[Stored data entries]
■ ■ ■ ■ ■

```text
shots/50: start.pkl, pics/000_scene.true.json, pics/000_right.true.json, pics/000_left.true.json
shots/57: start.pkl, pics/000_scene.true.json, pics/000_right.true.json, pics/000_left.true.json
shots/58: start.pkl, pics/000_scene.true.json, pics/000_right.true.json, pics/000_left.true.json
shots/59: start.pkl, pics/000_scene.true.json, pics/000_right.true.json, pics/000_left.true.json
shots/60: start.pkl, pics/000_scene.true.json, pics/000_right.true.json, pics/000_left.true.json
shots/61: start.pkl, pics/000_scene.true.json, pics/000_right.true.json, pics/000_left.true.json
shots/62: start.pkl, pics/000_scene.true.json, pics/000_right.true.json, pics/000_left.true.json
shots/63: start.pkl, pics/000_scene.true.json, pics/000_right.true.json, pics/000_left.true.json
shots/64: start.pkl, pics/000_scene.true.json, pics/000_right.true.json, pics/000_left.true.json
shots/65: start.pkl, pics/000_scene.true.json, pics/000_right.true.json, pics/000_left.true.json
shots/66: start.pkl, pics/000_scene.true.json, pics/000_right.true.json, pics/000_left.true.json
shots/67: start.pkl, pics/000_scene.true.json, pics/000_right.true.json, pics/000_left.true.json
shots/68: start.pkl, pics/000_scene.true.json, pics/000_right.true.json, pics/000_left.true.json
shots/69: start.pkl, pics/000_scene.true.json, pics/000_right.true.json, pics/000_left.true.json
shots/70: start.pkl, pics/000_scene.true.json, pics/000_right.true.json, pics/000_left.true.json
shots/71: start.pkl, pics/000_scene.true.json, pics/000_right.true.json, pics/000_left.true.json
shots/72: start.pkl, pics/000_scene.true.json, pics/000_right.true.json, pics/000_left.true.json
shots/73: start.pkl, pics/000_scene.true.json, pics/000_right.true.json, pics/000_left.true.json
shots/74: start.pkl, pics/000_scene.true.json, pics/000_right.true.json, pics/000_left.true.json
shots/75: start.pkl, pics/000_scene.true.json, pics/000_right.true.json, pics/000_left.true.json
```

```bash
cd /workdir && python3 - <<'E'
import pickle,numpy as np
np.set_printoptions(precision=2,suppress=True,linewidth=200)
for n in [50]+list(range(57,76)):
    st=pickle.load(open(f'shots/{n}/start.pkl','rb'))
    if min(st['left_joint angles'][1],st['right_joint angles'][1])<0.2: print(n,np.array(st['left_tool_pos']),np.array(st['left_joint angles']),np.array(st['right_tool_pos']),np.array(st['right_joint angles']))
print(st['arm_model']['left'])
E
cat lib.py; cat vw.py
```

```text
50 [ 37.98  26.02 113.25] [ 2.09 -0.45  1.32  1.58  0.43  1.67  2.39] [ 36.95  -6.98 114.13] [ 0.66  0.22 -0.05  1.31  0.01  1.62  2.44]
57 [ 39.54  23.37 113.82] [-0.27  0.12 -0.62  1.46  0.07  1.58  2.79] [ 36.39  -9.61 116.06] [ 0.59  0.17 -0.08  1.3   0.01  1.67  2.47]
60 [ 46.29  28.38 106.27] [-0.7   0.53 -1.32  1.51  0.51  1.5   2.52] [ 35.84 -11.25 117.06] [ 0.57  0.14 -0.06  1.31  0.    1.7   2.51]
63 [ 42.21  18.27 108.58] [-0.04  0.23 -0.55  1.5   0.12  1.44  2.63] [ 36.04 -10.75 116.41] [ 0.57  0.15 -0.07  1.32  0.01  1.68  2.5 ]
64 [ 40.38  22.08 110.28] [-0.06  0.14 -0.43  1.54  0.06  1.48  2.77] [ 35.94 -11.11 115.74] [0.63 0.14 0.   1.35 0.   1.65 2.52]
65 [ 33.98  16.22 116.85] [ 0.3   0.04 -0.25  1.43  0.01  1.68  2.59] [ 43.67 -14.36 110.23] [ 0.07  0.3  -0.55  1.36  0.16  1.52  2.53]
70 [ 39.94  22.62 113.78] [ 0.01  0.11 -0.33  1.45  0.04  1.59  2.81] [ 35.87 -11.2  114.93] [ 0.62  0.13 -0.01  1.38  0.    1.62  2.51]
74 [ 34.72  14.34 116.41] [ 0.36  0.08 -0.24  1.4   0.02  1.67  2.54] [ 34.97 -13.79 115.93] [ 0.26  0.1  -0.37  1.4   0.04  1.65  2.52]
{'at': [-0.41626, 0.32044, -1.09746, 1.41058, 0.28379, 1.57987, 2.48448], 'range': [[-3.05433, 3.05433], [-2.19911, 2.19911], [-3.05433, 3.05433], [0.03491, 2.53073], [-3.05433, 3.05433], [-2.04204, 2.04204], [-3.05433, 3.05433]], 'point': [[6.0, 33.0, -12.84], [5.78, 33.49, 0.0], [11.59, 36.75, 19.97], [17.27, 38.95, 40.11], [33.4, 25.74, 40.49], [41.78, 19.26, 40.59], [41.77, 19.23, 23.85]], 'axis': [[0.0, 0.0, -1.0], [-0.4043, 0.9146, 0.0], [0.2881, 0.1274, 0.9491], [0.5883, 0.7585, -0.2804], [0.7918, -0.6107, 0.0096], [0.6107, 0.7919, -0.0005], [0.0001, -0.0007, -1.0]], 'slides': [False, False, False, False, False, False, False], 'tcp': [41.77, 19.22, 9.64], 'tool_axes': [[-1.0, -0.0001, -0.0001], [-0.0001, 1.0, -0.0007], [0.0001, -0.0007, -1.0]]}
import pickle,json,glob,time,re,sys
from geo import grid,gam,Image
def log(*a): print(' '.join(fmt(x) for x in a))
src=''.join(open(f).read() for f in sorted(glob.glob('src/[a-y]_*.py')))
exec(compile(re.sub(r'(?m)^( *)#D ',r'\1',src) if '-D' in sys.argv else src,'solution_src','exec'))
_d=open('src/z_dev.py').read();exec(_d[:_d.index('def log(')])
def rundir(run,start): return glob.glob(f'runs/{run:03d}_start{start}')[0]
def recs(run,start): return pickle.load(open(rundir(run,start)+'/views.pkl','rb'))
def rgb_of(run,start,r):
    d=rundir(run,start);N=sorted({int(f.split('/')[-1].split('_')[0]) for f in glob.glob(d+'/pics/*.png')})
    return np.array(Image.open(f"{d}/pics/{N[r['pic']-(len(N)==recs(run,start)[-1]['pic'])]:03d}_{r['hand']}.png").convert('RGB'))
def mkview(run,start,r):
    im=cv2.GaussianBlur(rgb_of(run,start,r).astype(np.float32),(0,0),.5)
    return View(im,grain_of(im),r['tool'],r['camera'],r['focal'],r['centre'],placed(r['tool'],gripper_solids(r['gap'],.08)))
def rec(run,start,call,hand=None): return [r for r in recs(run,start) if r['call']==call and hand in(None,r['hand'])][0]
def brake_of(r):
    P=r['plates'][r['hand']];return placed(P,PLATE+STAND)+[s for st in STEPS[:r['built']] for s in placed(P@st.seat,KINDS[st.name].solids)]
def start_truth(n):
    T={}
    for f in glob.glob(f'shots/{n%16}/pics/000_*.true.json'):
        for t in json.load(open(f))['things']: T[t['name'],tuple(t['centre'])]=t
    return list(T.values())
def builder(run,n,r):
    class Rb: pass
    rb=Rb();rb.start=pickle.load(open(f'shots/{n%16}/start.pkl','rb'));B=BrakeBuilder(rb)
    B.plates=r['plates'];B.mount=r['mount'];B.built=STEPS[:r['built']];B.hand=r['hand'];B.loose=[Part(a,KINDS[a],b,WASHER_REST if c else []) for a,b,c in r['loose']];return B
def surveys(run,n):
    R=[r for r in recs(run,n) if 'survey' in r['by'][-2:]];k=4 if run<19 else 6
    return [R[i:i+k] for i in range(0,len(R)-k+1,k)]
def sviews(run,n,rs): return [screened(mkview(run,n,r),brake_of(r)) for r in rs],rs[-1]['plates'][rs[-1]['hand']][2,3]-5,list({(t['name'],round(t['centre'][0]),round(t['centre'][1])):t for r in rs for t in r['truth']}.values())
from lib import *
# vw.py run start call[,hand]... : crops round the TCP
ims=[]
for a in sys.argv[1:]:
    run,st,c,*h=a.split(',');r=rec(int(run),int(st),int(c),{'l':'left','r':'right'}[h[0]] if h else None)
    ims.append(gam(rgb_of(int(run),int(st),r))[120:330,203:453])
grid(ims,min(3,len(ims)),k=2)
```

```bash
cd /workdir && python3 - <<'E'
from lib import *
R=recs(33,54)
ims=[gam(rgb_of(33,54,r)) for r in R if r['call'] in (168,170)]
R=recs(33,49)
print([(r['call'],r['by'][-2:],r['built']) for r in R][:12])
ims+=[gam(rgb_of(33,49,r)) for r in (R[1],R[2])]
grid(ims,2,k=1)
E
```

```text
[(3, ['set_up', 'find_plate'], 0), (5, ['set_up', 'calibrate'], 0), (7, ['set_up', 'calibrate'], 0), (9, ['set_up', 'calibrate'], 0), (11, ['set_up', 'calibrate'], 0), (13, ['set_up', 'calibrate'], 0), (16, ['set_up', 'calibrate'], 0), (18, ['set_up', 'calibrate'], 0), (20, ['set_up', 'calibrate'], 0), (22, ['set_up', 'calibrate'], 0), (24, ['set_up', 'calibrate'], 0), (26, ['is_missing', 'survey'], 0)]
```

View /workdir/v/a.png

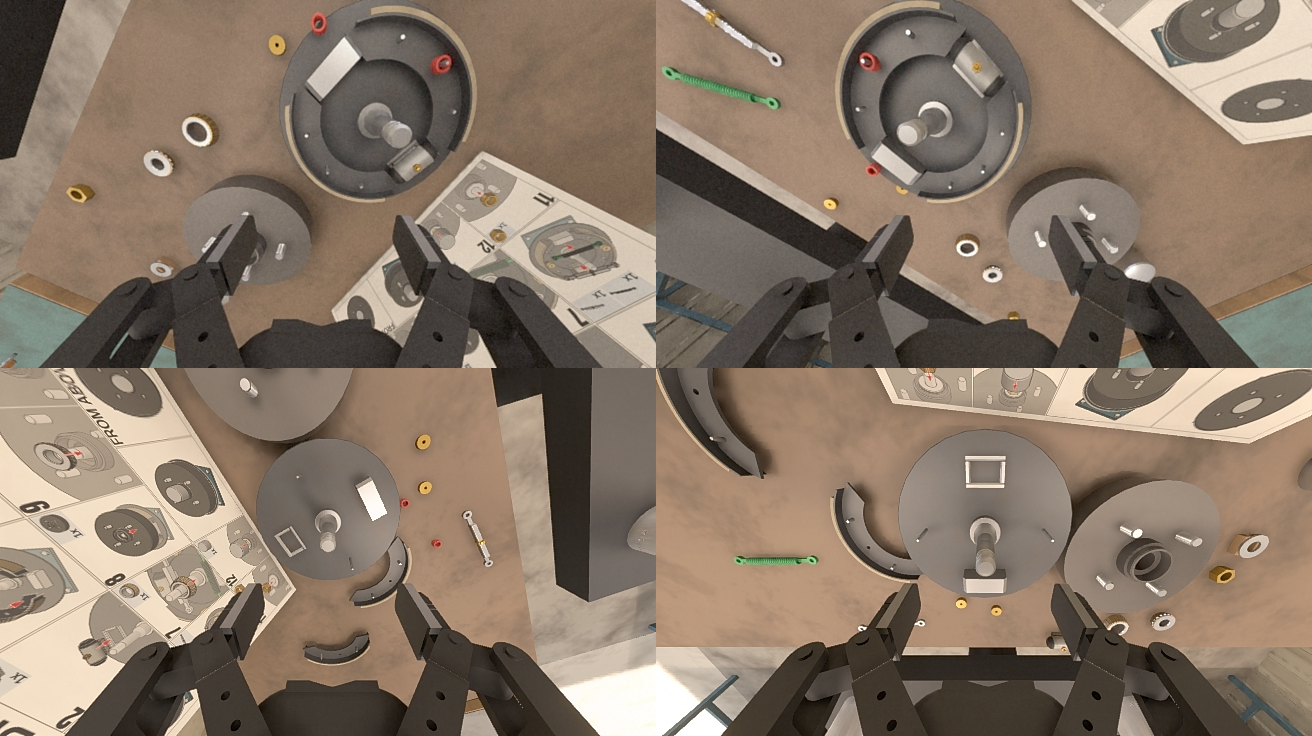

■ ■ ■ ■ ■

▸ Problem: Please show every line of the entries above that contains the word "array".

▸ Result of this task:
    if min(st['left_joint angles'][1],st['right_joint angles'][1])<0.2: print(n,np.array(st['left_tool_pos']),np.array(st['left_joint angles']),np.array(st['right_tool_pos']),np.array(st['right_joint angles']))
    return np.array(Image.open(f"{d}/pics/{N[r['pic']-(len(N)==recs(run,start)[-1]['pic'])]:03d}_{r['hand']}.png").convert('RGB'))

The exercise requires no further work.